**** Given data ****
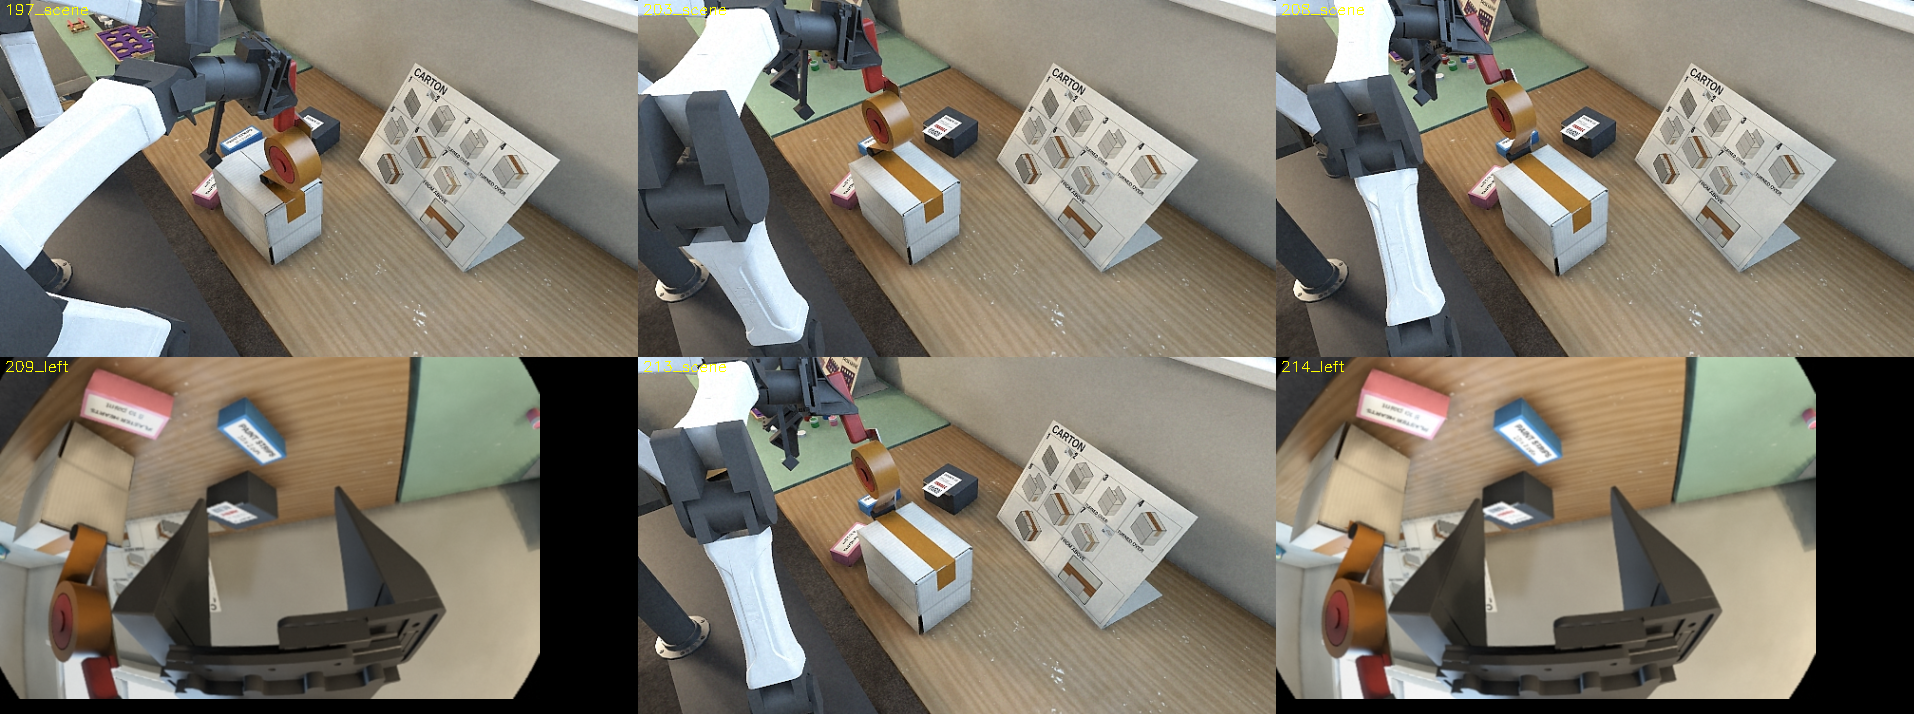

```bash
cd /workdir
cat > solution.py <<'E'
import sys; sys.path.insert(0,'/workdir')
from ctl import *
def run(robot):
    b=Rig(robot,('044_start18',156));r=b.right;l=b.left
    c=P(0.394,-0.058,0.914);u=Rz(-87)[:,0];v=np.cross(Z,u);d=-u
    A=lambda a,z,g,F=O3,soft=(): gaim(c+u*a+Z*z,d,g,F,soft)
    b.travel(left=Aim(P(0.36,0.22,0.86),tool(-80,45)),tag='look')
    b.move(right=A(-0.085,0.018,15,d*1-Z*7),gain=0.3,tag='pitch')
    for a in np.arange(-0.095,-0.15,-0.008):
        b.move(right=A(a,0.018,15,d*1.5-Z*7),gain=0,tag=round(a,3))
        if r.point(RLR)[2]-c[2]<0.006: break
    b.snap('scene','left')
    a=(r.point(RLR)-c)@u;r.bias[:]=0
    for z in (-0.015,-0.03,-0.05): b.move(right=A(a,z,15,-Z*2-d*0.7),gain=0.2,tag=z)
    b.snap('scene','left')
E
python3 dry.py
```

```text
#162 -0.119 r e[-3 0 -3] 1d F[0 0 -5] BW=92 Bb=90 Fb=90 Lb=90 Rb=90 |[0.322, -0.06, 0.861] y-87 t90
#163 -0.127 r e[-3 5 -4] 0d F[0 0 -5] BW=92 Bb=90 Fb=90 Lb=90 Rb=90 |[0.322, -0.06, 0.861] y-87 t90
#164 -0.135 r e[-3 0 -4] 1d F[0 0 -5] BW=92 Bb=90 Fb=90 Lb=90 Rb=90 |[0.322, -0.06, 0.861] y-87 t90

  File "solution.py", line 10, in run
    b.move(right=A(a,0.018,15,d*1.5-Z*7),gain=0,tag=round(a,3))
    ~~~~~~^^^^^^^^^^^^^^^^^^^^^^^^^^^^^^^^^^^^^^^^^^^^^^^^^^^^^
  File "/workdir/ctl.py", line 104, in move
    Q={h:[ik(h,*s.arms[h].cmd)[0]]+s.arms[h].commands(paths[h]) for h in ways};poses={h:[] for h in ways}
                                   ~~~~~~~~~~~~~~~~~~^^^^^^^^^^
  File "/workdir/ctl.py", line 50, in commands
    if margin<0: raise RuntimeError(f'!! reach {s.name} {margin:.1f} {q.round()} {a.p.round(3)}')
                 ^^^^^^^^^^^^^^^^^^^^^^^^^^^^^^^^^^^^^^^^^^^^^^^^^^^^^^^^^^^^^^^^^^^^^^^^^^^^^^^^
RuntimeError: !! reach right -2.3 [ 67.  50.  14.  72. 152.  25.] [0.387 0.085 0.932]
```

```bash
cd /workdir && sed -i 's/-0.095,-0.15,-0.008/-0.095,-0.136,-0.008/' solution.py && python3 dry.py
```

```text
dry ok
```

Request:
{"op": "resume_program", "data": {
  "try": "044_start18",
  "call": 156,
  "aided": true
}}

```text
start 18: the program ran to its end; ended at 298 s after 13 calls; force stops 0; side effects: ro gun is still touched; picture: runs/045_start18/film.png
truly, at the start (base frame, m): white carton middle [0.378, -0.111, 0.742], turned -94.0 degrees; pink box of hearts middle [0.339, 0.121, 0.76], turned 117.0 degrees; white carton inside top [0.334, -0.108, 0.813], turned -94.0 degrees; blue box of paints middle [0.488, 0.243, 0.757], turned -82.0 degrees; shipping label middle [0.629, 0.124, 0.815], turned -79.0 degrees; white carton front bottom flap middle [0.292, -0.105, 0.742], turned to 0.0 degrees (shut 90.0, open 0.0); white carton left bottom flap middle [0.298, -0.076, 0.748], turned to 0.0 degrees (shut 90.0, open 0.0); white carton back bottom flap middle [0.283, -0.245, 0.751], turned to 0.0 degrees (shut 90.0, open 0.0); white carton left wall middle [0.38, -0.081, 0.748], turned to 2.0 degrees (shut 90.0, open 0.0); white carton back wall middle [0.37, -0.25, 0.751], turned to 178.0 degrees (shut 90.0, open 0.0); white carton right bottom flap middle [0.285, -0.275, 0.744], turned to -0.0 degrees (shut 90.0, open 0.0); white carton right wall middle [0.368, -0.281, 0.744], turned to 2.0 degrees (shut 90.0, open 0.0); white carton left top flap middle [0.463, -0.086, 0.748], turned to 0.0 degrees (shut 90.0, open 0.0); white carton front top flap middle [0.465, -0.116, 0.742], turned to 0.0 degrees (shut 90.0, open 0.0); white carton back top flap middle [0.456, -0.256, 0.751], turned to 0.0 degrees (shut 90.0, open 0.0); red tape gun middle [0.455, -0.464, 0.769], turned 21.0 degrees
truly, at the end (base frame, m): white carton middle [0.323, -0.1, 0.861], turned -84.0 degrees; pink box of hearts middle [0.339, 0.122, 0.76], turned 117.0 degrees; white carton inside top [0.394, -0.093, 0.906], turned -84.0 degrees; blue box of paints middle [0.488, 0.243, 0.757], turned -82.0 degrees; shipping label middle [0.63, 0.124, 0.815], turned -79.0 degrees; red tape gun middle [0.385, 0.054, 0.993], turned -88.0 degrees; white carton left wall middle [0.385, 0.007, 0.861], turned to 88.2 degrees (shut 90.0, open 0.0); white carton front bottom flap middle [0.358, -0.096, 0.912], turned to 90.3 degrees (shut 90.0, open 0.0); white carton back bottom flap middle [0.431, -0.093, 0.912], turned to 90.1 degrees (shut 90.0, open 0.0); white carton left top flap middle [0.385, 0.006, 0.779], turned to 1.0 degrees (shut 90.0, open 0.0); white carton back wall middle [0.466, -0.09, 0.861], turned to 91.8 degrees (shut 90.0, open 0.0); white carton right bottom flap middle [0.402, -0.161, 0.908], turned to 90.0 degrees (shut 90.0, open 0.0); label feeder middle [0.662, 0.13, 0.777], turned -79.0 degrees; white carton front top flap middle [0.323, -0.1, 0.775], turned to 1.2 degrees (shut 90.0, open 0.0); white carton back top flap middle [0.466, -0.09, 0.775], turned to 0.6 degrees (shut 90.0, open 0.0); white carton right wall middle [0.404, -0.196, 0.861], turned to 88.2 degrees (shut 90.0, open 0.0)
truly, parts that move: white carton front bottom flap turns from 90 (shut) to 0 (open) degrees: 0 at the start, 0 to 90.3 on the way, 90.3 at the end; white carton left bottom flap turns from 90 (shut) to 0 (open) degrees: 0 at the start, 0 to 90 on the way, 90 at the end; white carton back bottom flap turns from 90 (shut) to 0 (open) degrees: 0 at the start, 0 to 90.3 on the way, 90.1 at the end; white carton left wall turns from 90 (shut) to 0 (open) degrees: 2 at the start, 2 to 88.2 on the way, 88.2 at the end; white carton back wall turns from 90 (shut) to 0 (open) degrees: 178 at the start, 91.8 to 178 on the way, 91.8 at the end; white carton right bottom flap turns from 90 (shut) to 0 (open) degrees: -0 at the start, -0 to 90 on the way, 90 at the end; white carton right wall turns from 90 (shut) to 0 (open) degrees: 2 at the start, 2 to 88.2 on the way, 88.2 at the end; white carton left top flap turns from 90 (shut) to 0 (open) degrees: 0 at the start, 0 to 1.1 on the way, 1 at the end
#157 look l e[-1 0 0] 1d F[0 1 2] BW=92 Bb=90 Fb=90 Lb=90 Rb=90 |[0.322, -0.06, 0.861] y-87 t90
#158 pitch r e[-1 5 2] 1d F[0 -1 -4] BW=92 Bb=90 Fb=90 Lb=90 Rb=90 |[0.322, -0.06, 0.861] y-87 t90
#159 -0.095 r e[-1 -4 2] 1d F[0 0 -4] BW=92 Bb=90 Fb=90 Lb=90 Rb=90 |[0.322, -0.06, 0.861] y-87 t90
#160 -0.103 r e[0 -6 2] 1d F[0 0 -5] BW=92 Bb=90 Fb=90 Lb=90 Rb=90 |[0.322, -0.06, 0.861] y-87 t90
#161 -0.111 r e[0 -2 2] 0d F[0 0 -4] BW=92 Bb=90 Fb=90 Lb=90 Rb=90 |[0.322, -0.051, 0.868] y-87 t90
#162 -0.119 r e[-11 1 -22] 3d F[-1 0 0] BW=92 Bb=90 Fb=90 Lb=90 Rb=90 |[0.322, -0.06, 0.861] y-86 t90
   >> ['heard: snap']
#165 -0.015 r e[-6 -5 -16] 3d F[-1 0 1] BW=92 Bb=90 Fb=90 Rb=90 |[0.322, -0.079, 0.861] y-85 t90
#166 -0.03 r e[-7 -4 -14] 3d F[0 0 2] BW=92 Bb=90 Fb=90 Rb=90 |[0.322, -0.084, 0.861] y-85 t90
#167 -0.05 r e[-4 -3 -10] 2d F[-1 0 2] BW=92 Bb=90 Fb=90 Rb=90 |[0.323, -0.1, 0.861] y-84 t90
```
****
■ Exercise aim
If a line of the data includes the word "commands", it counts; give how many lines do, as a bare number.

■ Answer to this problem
2